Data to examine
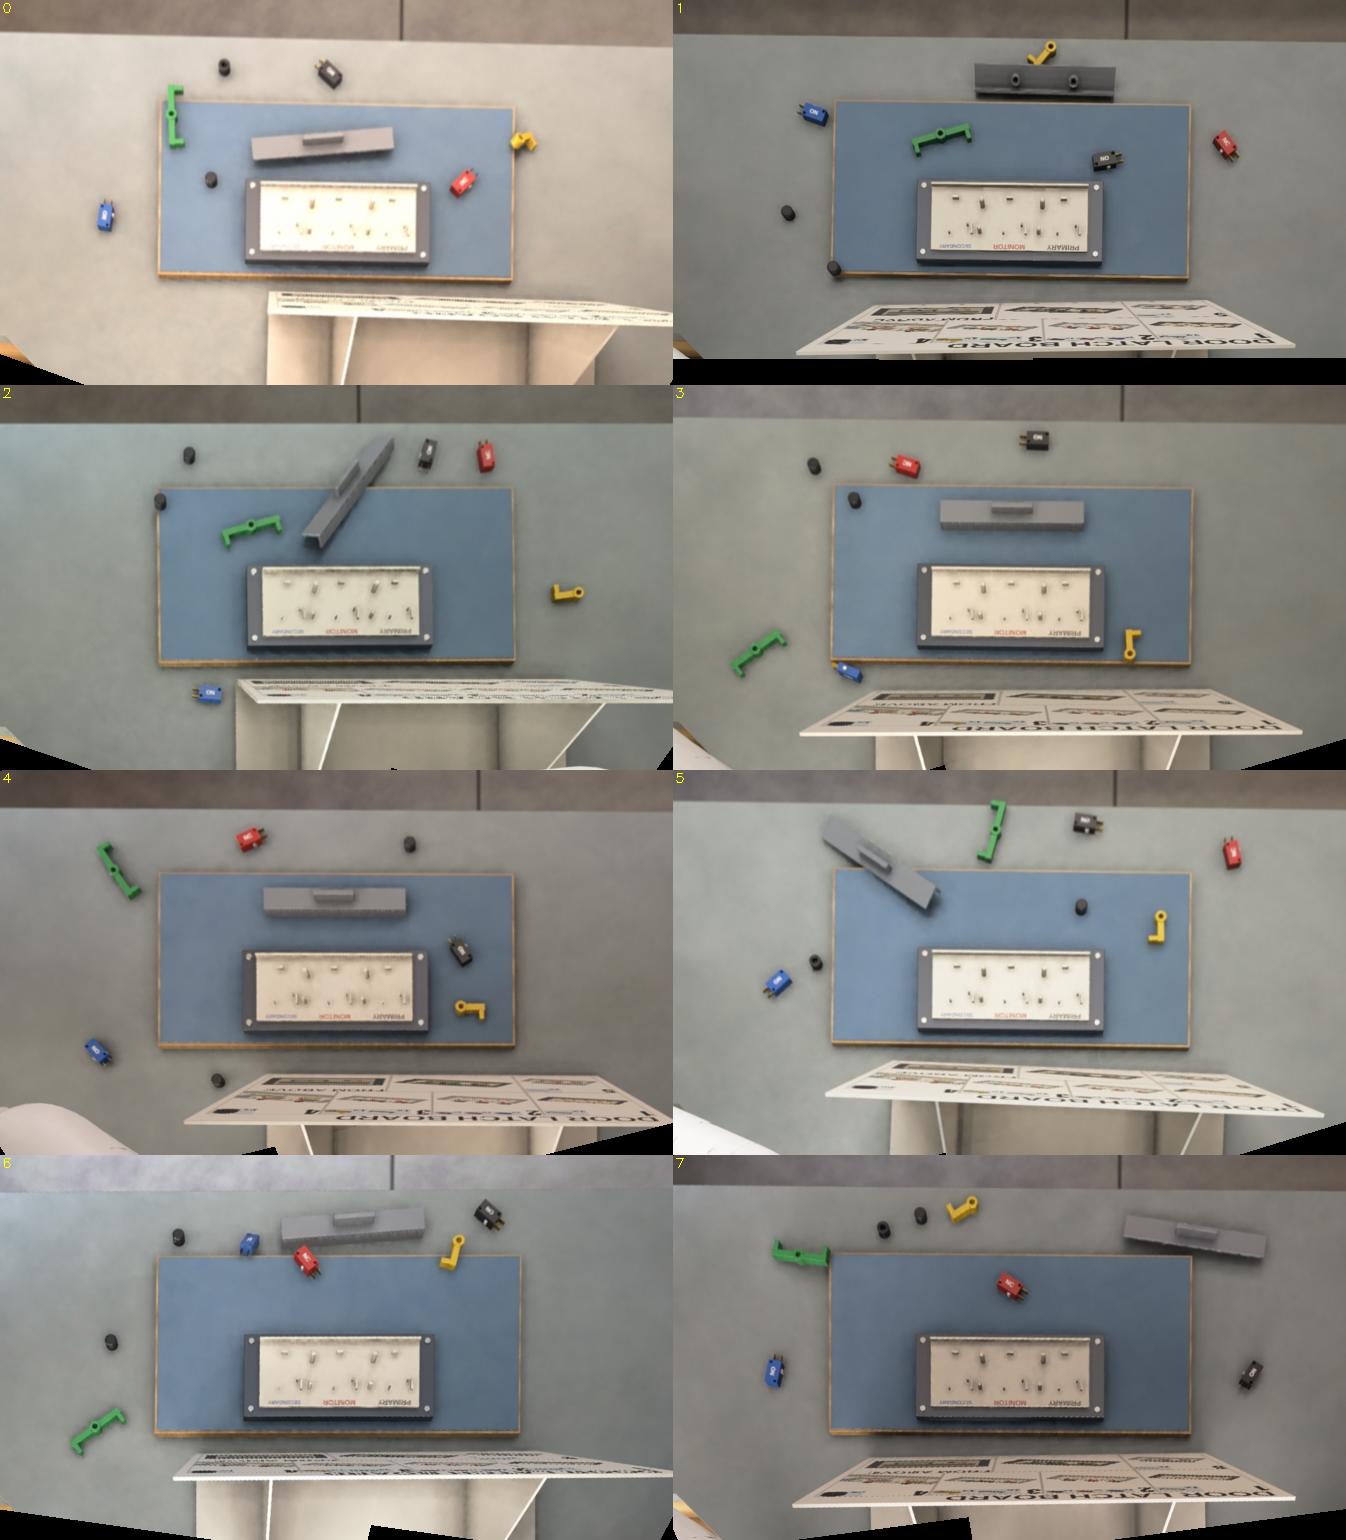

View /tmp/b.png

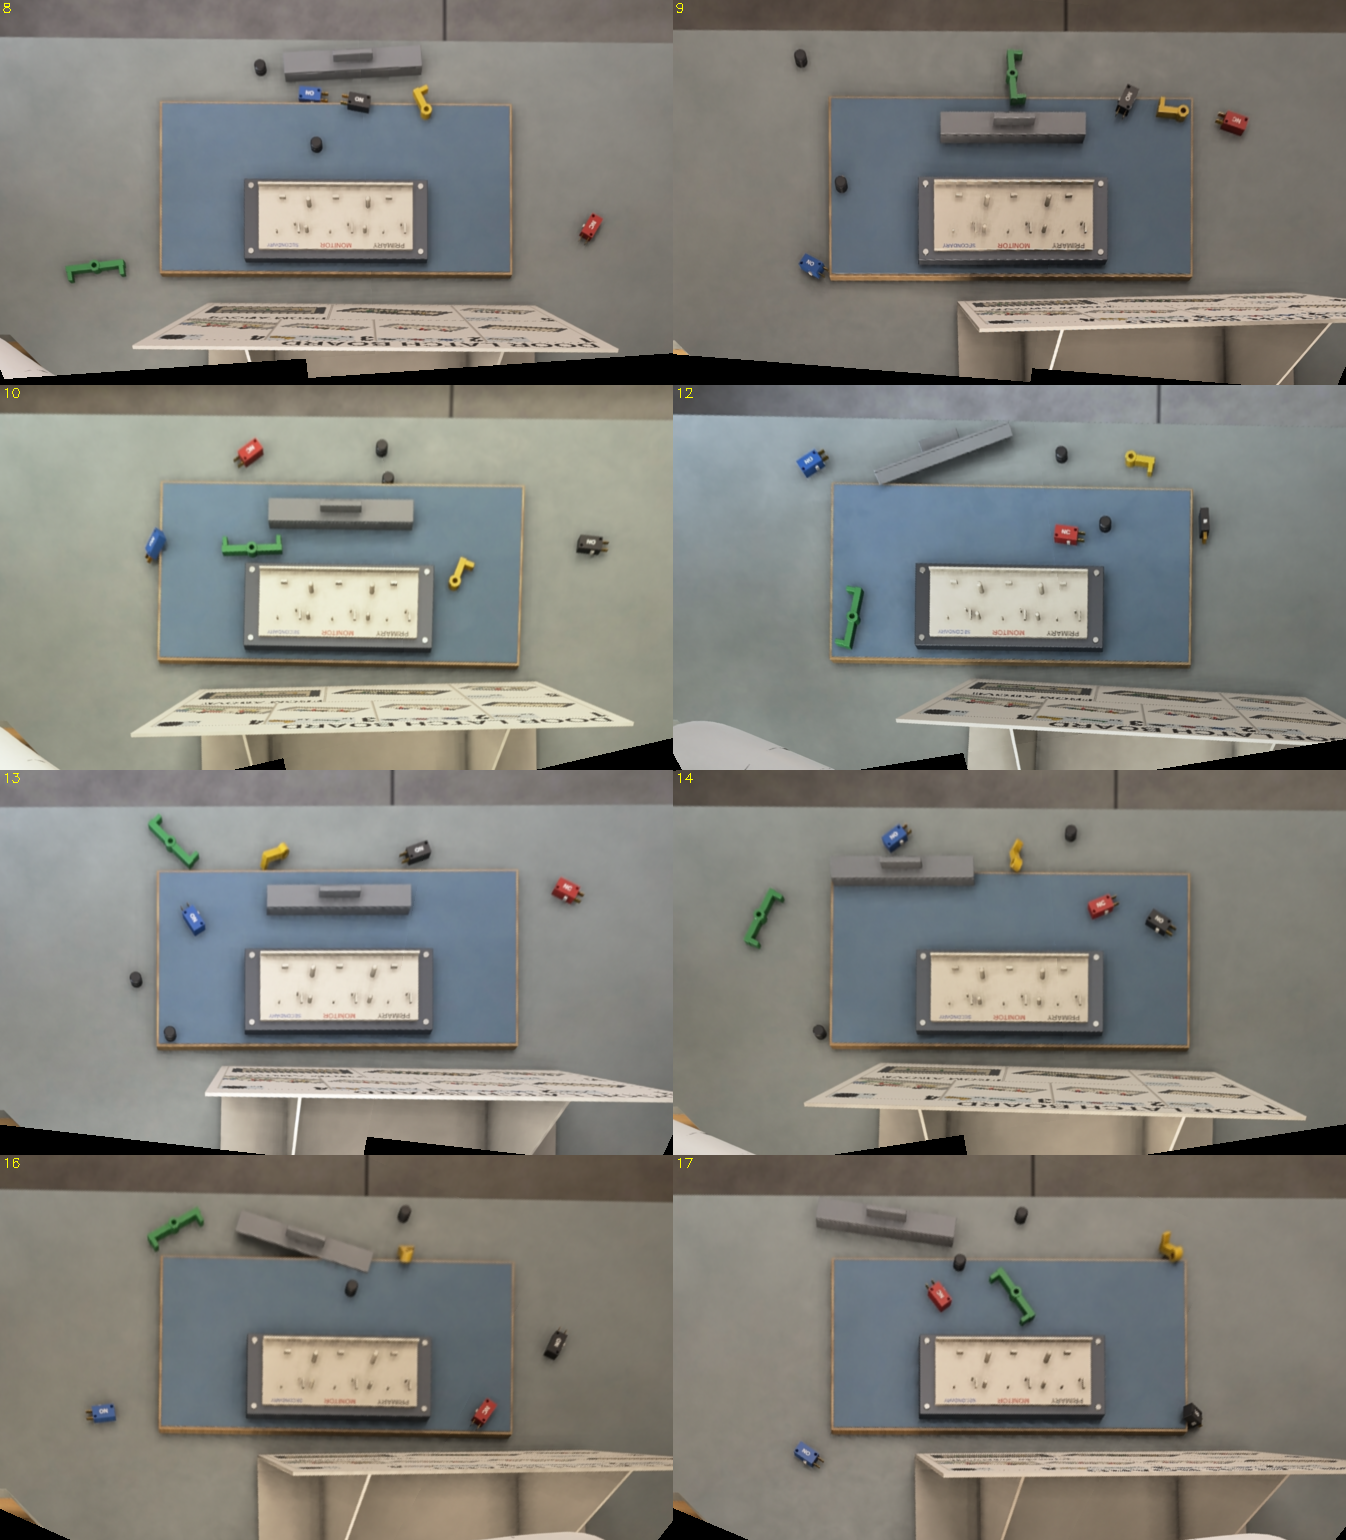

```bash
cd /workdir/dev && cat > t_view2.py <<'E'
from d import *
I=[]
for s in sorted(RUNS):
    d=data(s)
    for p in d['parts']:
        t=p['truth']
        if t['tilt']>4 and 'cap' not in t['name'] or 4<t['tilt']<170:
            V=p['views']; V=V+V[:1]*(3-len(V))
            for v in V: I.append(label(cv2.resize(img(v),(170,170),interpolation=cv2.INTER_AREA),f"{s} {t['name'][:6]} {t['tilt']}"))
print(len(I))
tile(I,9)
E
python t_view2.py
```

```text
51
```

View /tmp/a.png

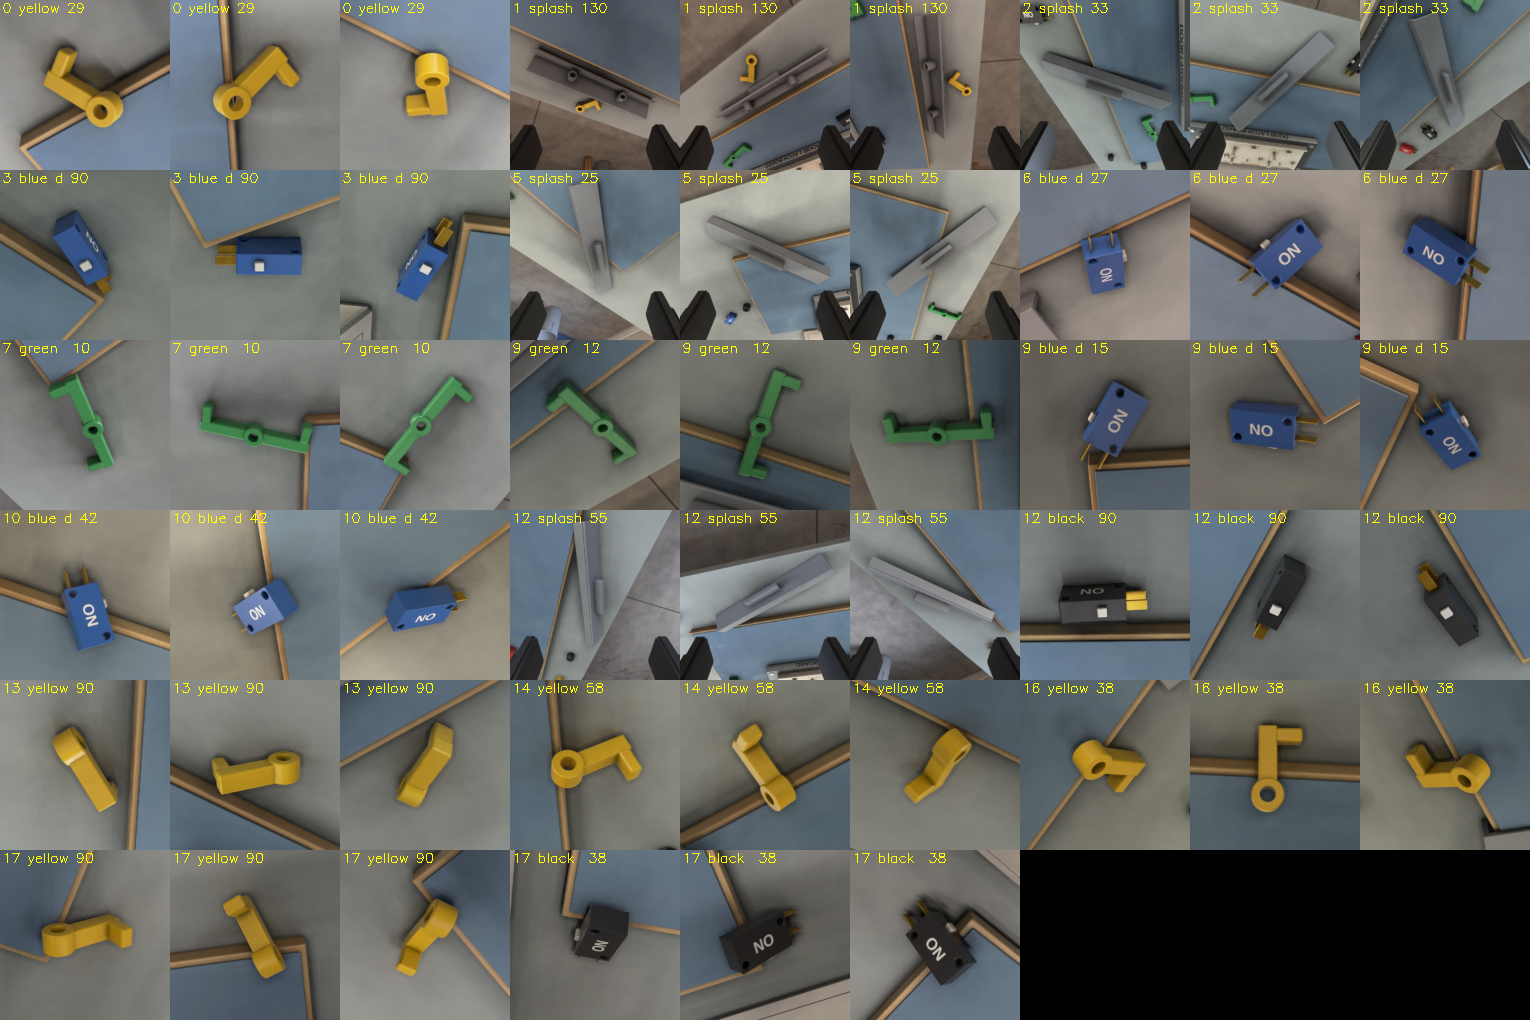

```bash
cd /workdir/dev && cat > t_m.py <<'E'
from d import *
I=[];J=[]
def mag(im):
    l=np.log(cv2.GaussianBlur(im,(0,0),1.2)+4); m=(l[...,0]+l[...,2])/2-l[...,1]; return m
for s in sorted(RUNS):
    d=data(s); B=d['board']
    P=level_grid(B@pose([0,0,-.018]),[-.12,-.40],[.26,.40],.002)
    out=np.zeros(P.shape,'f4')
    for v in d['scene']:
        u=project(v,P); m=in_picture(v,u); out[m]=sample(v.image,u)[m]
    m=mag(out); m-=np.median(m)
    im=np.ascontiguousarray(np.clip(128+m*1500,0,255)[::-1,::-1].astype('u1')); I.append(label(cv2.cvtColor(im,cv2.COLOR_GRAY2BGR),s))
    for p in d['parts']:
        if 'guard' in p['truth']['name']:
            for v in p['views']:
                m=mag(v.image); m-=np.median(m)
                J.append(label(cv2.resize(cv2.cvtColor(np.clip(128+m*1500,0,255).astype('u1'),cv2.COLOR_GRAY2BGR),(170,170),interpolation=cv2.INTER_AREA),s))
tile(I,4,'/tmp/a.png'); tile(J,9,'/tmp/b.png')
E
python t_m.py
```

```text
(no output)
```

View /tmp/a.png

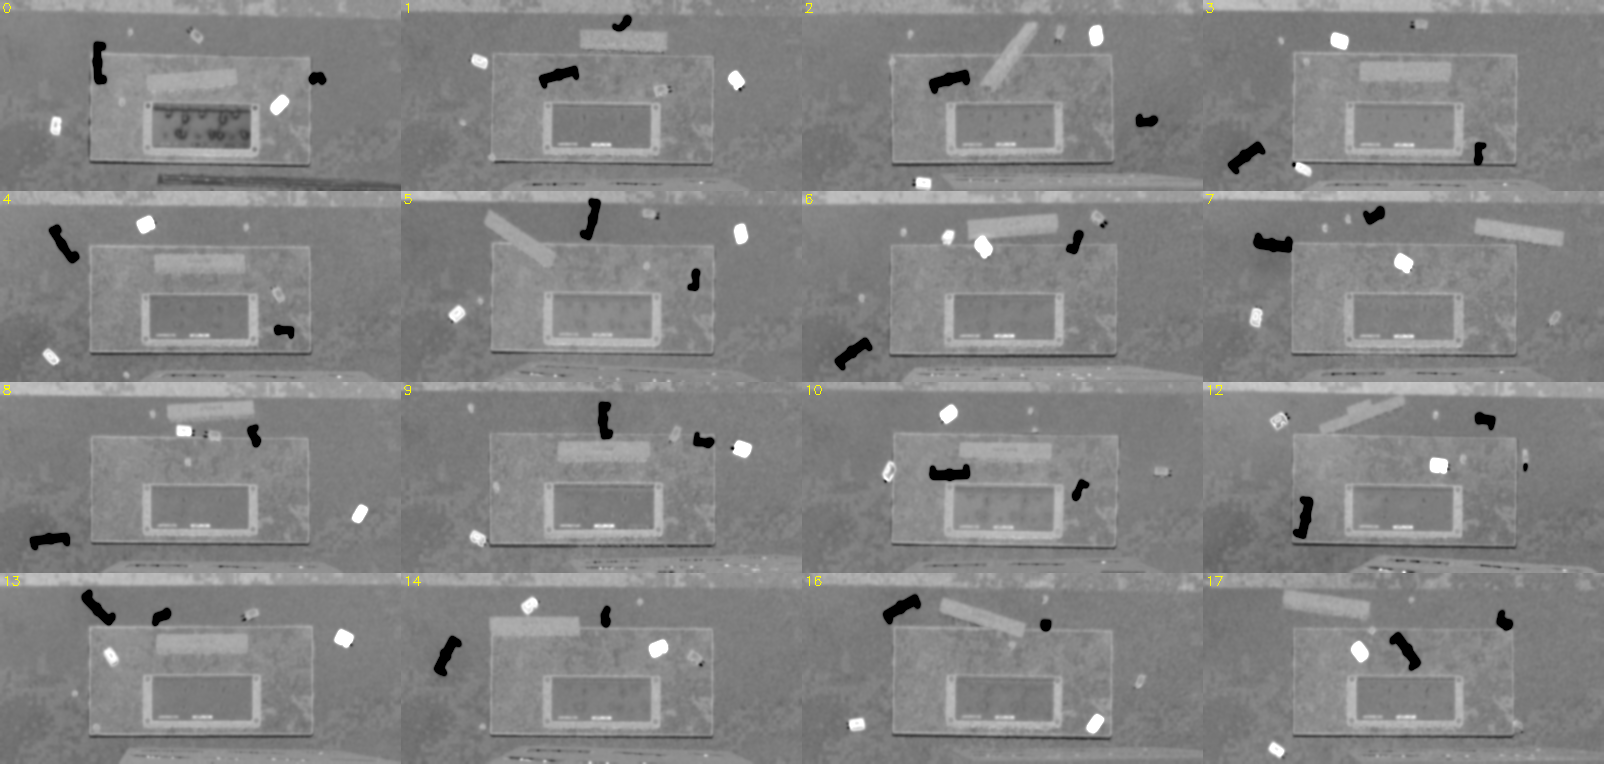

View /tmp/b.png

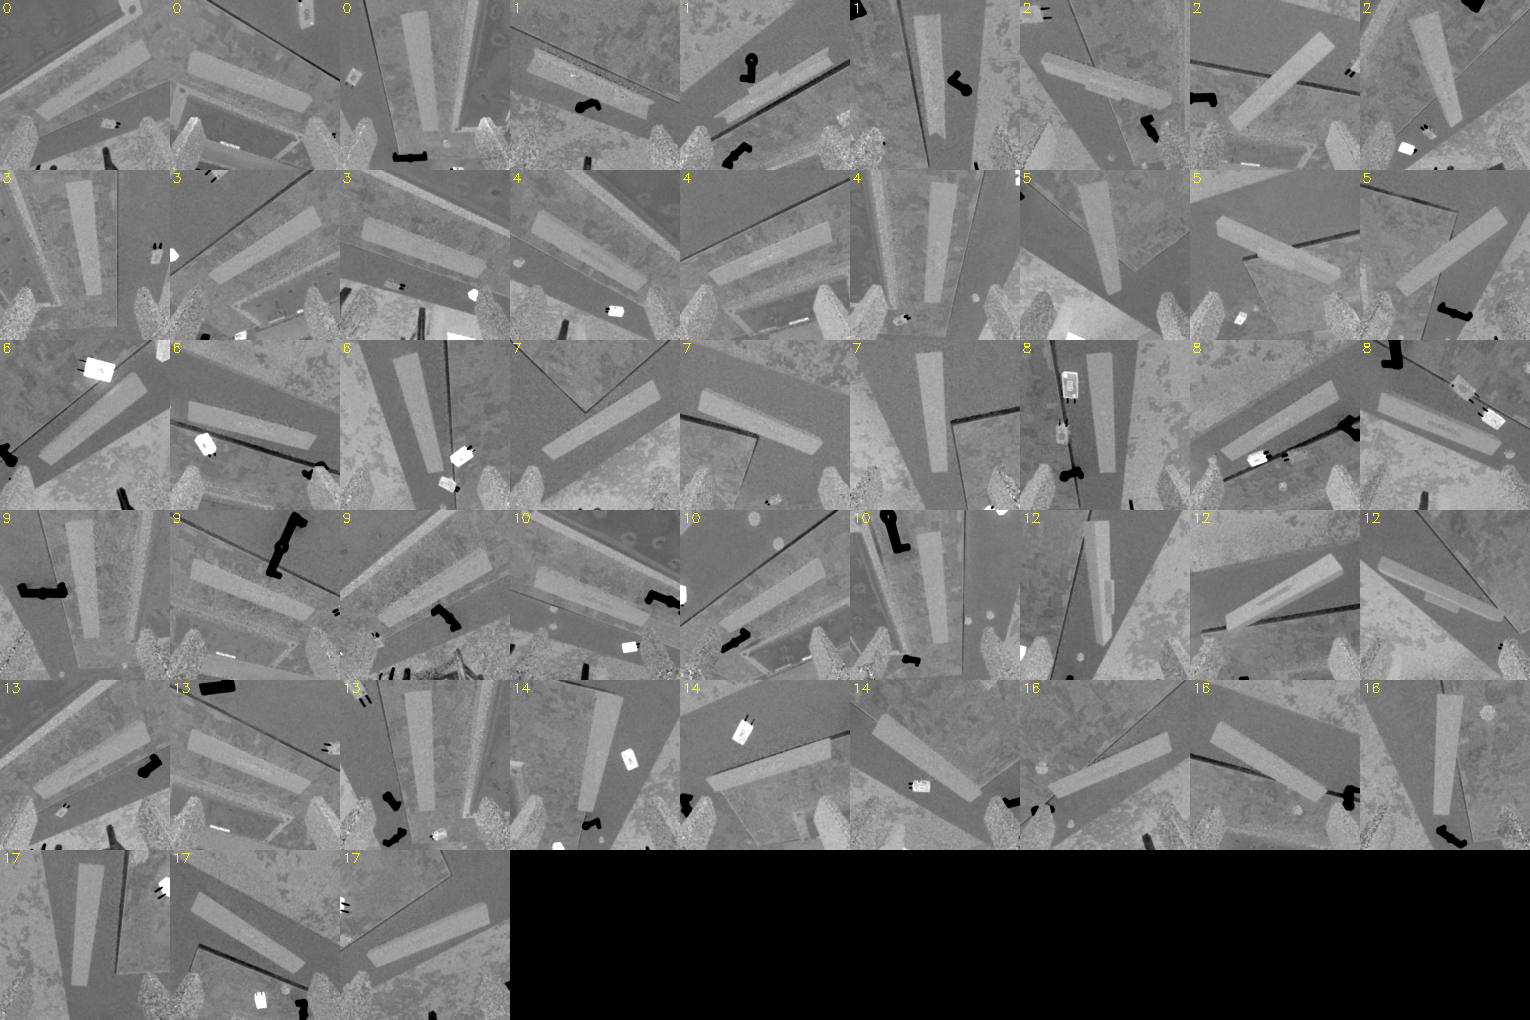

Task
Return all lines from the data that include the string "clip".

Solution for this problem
    im=np.ascontiguousarray(np.clip(128+m*1500,0,255)[::-1,::-1].astype('u1')); I.append(label(cv2.cvtColor(im,cv2.COLOR_GRAY2BGR),s))
                J.append(label(cv2.resize(cv2.cvtColor(np.clip(128+m*1500,0,255).astype('u1'),cv2.COLOR_GRAY2BGR),(170,170),interpolation=cv2.INTER_AREA),s))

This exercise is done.